La pandemia causó un espejismo en el que lo digital y lo analógico se funden en una sola realidad, en una sola vida. No es así. En verdad, la pandemia abrió un cisma, una escisión, una discordia entre la dimensión individual de nuestra vida y los aspectos grupales de la misma. No los sociales, sino los grupales porque, como veremos, la hegemonía de lo social frente a lo privado y lo público, es una de las características de la digitalidad inherente a su dependencia de los comportamientos masificados, de los enjambres y las colmenas digitales.
La vida en grupo comprehende todos aquellos ámbitos en los que el ser humano adquiere y otorga sentido a su propia vida y la de sus semejantes gracias al contacto y la proximidad física con otros seres humanos, no en cuanto individuos, sino en cuanto individuos en sus relaciones. Frente a lo social y a la masificación, los grupos suelen ser voluntarios y por ello son ejemplos de la libertad del ser humano para decidir su pertenencia o no a este o aquel grupo, permanente (la familia) o efímero (el de los que se reúnen o coinciden en una terraza, un restaurante, un club y no en otros).
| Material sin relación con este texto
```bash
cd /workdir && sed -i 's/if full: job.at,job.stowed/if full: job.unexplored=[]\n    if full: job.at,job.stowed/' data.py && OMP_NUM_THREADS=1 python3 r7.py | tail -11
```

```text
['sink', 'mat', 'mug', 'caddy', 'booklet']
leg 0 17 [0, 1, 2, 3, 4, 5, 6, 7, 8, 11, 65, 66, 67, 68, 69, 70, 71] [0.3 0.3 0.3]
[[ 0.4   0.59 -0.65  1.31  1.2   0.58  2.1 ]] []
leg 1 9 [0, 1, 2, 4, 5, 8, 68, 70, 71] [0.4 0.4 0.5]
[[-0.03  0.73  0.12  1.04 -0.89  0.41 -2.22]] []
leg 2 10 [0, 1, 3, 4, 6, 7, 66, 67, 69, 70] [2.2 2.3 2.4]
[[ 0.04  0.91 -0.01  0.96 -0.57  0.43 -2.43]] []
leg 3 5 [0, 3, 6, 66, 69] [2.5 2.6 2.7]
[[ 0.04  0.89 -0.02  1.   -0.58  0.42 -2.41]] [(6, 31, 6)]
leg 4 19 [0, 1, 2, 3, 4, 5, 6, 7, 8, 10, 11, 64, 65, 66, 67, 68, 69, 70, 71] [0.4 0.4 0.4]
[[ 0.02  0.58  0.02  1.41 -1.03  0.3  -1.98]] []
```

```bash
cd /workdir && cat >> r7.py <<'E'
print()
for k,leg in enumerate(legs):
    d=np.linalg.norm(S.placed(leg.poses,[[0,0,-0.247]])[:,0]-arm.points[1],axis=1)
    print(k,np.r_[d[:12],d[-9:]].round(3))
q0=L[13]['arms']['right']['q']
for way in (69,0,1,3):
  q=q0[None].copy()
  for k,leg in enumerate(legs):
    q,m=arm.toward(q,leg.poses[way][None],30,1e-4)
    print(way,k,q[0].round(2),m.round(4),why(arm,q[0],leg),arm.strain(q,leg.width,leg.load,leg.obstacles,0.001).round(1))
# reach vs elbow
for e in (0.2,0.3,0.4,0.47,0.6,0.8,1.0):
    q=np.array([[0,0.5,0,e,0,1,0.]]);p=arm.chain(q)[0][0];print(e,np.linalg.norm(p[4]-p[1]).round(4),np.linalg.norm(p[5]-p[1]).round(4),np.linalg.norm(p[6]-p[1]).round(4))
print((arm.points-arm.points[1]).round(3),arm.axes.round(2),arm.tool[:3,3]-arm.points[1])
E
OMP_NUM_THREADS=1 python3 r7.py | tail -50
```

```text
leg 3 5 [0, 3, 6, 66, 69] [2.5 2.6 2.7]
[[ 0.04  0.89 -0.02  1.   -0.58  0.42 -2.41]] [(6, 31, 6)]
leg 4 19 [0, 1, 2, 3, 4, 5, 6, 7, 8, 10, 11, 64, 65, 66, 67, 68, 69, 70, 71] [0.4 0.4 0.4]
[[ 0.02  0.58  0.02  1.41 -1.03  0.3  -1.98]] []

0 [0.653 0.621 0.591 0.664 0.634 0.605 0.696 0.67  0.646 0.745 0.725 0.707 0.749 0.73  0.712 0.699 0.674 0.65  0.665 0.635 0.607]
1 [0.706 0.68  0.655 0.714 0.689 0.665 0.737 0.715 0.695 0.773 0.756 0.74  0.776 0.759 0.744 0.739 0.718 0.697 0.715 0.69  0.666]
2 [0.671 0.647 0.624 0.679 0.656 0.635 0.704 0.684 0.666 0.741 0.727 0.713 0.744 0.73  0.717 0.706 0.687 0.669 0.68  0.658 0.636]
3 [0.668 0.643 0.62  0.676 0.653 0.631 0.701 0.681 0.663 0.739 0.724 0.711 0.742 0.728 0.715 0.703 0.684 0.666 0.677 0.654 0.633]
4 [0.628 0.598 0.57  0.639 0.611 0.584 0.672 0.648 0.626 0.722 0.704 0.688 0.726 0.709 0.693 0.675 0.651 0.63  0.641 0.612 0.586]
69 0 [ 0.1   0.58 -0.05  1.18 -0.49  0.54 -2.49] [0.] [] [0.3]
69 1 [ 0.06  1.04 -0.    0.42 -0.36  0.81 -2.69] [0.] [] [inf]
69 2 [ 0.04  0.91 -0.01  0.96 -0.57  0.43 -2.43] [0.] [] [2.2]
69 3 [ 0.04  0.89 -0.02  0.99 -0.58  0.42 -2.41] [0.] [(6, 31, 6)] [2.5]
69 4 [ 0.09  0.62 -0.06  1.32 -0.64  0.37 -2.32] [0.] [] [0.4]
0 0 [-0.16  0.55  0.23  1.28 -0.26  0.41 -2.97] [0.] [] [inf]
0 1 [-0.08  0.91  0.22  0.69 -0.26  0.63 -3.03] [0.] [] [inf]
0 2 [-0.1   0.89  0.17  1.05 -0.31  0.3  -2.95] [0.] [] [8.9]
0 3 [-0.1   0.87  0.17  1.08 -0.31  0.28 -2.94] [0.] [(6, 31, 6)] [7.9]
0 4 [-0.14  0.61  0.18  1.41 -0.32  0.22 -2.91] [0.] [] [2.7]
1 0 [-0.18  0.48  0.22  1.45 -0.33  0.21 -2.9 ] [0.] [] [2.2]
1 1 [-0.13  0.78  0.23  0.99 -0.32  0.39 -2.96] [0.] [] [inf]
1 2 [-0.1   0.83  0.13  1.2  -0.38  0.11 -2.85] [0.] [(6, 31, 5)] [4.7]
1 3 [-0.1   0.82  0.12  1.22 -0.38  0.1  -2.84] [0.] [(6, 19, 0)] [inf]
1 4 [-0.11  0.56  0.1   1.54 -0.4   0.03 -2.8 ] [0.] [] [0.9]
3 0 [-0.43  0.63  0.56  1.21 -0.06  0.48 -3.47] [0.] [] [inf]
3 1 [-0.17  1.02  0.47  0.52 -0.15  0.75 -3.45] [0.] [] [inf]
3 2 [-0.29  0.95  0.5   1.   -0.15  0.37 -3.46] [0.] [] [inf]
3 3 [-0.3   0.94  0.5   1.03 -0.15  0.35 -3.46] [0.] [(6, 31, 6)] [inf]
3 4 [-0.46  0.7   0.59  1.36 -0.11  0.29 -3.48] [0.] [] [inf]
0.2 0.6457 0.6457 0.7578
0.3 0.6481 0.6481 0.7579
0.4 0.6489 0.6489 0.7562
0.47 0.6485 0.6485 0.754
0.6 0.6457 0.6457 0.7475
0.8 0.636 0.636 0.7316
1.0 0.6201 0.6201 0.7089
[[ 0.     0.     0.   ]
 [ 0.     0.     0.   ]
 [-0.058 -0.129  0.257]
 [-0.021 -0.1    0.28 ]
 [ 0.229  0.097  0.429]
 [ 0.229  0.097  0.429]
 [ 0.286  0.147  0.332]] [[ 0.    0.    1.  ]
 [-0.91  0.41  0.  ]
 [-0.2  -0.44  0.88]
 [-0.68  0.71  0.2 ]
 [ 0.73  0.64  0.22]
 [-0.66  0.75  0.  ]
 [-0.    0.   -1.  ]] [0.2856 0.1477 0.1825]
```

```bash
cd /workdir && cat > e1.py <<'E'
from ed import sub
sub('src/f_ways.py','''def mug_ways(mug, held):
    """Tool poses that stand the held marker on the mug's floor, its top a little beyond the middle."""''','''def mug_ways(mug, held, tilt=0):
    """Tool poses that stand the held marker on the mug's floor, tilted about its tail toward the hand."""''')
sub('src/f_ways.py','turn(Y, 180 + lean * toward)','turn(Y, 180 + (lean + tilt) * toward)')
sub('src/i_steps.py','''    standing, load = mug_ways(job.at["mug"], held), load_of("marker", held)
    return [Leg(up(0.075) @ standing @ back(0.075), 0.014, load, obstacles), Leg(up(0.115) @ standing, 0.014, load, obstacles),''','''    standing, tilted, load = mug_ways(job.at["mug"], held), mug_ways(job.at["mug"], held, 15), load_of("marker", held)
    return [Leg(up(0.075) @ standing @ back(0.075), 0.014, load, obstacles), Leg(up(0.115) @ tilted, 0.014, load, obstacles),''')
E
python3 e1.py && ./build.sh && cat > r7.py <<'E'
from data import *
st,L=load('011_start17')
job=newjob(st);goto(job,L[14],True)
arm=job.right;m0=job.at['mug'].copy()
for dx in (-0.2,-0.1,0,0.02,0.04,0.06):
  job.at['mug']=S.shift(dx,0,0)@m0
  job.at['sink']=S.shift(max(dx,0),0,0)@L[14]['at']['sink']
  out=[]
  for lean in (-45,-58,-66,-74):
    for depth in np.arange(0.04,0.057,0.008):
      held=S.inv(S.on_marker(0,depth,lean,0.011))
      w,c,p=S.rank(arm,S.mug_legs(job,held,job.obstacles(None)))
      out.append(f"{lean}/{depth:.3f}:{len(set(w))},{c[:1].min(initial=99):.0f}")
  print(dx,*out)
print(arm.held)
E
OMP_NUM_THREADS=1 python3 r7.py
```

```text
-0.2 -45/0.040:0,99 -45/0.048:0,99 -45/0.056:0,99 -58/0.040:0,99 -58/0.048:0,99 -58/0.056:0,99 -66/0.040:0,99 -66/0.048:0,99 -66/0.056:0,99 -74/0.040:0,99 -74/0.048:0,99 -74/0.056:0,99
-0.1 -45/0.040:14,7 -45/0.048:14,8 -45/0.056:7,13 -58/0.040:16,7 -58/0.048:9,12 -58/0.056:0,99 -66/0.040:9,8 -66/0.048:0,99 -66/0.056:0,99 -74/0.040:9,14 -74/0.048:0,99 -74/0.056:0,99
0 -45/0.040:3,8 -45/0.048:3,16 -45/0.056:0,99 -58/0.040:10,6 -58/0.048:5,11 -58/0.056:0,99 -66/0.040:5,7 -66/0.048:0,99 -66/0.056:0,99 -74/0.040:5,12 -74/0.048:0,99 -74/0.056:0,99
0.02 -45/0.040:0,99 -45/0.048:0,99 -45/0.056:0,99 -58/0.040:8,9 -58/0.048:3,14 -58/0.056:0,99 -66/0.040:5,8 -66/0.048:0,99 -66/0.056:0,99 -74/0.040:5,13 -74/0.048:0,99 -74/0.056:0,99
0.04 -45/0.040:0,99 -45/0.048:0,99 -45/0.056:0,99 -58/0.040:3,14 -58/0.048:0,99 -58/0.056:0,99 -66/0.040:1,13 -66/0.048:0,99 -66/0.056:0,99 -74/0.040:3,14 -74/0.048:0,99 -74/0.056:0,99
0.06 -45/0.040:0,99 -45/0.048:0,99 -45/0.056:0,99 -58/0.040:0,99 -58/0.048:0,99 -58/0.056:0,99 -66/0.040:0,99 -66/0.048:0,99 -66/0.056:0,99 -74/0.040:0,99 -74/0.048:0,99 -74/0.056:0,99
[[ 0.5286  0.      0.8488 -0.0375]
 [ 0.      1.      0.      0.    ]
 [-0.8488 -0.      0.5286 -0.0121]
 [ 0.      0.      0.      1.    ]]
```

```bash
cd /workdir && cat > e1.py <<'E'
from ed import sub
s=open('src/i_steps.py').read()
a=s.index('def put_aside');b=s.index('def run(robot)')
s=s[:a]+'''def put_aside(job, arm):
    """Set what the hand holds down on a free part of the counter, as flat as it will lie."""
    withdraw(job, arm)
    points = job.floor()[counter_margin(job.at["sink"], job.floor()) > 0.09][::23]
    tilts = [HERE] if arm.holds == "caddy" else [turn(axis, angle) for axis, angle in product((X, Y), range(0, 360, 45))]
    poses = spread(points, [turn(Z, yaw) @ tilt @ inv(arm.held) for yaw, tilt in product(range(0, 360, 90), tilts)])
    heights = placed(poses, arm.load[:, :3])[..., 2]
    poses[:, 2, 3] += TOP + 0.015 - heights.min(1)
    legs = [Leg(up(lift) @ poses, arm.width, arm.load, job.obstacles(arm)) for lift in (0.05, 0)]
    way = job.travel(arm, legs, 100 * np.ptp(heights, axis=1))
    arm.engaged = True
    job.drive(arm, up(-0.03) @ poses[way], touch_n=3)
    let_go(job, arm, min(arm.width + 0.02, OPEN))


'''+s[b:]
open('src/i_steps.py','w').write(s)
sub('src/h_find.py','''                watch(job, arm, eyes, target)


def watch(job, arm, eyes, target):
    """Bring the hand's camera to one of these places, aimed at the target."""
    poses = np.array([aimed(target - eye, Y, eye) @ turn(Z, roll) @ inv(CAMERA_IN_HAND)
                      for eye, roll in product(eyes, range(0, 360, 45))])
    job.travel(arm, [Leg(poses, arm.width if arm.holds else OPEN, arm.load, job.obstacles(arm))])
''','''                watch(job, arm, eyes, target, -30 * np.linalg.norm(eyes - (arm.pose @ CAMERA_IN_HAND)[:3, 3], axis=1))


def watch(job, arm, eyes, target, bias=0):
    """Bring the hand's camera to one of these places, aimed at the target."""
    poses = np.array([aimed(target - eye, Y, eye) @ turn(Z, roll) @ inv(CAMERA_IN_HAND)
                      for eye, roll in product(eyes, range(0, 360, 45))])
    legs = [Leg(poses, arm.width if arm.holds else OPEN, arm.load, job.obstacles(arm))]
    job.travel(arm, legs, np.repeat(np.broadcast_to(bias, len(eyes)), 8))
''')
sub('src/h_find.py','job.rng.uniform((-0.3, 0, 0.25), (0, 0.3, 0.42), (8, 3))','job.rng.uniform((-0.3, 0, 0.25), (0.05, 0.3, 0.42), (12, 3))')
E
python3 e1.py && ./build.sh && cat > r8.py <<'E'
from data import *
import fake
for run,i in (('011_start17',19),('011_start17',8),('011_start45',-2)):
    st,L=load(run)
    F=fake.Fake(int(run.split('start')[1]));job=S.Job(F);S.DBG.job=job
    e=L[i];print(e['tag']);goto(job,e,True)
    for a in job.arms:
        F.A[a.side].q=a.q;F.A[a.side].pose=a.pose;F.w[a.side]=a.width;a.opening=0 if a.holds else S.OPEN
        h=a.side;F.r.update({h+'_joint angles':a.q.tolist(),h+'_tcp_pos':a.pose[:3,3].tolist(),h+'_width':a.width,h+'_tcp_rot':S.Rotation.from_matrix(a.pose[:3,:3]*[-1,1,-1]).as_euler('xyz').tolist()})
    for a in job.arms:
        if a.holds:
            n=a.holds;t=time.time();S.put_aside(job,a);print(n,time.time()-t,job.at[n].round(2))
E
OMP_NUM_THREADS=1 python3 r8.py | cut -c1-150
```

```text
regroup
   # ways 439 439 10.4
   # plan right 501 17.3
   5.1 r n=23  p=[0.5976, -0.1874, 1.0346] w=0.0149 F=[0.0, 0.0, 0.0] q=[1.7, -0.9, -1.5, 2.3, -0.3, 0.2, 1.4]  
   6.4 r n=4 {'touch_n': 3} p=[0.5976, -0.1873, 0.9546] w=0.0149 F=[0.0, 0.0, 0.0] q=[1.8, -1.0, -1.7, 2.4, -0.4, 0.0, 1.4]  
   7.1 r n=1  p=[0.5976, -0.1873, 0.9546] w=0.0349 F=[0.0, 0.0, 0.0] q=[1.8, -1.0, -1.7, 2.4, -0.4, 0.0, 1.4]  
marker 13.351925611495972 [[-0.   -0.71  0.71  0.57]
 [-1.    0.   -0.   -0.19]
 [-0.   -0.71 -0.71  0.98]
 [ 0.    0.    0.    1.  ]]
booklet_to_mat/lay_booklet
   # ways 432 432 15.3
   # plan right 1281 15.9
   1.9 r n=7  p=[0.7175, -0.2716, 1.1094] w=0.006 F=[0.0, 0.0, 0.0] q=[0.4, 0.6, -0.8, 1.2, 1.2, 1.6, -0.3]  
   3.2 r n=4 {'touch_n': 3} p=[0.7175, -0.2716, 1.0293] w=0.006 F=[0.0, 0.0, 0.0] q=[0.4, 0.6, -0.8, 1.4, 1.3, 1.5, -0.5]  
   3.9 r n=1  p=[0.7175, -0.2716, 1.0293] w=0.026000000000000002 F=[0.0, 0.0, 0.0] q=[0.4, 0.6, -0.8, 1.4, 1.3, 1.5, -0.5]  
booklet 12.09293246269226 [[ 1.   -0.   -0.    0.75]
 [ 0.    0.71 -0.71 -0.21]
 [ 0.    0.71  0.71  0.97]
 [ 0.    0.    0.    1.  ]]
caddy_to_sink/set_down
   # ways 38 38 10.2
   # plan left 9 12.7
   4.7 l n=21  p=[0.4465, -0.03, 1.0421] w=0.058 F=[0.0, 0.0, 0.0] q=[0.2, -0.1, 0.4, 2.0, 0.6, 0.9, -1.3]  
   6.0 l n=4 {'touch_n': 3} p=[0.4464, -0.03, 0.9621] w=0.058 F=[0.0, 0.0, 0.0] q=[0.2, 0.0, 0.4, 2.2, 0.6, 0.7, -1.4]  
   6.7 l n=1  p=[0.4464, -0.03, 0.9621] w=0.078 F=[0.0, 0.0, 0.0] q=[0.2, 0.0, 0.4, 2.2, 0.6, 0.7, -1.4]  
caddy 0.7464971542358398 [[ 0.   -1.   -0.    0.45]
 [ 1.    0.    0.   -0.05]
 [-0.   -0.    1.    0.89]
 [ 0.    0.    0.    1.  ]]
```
La vida en masa es fácil de controlar y manipular por medio de tecnologías digitales. La vida individual, especialmente en aislamiento, se puede condicionar más fácilmente gracias a estas tecnologías porque la apertura y ambigüedad de los ecosistemas humanos, donde la libertad florece, desaparece al imponerse límites temporales, espaciales y relacionales a nuestra existencia. Para las grandes plataformas, cada ser humano en su conectado aislamiento no es más que un animal en un laboratorio digital. Salir de la pandemia a la vez que salimos del espejismo de la fusión digital depende de que recuperemos y valoremos la vida en grupos, en relaciones de sentido que precisan de una mediación analógica y biológica, la de la proximidad física con otros humanos, o la de las relaciones con ellos por medio de objetos culturales físicos sin los cuales esas relaciones no existen.
La pandemia también sacó a la luz algunos rasgos del pensamiento digital que habían circulado ya en otros ámbitos, como el diálogo en redes sociales o las campañas electorales digitales. Esta forma digital de pensar hace del cerebro un interruptor que actúa sobre la realidad a partir de un único esquema donde todas las acciones tienen como fin llegar lo antes posible al dilema entre ceros y unos, ellos o nosotros, conmigo o contra mí, esta marca o la otra, hombres o mujeres, abiertos o confinados. ¿No ofrece la realidad suficiente heterogeneidad como para que busquemos soluciones que reflejen su complejidad en lugar de intentar ocultarla? ¿No es más exacta la imagen de una realidad continua, también entre el ser humano y el mundo natural, en la que los saltos apenas existen por la propia estructura y dinámica de esa realidad? ¿No será la vuelta a una modulación sintonizada con la realidad, en lugar de la polarización consustancial a la digitalización, otra de las lecciones que hemos de aprender de la pandemia?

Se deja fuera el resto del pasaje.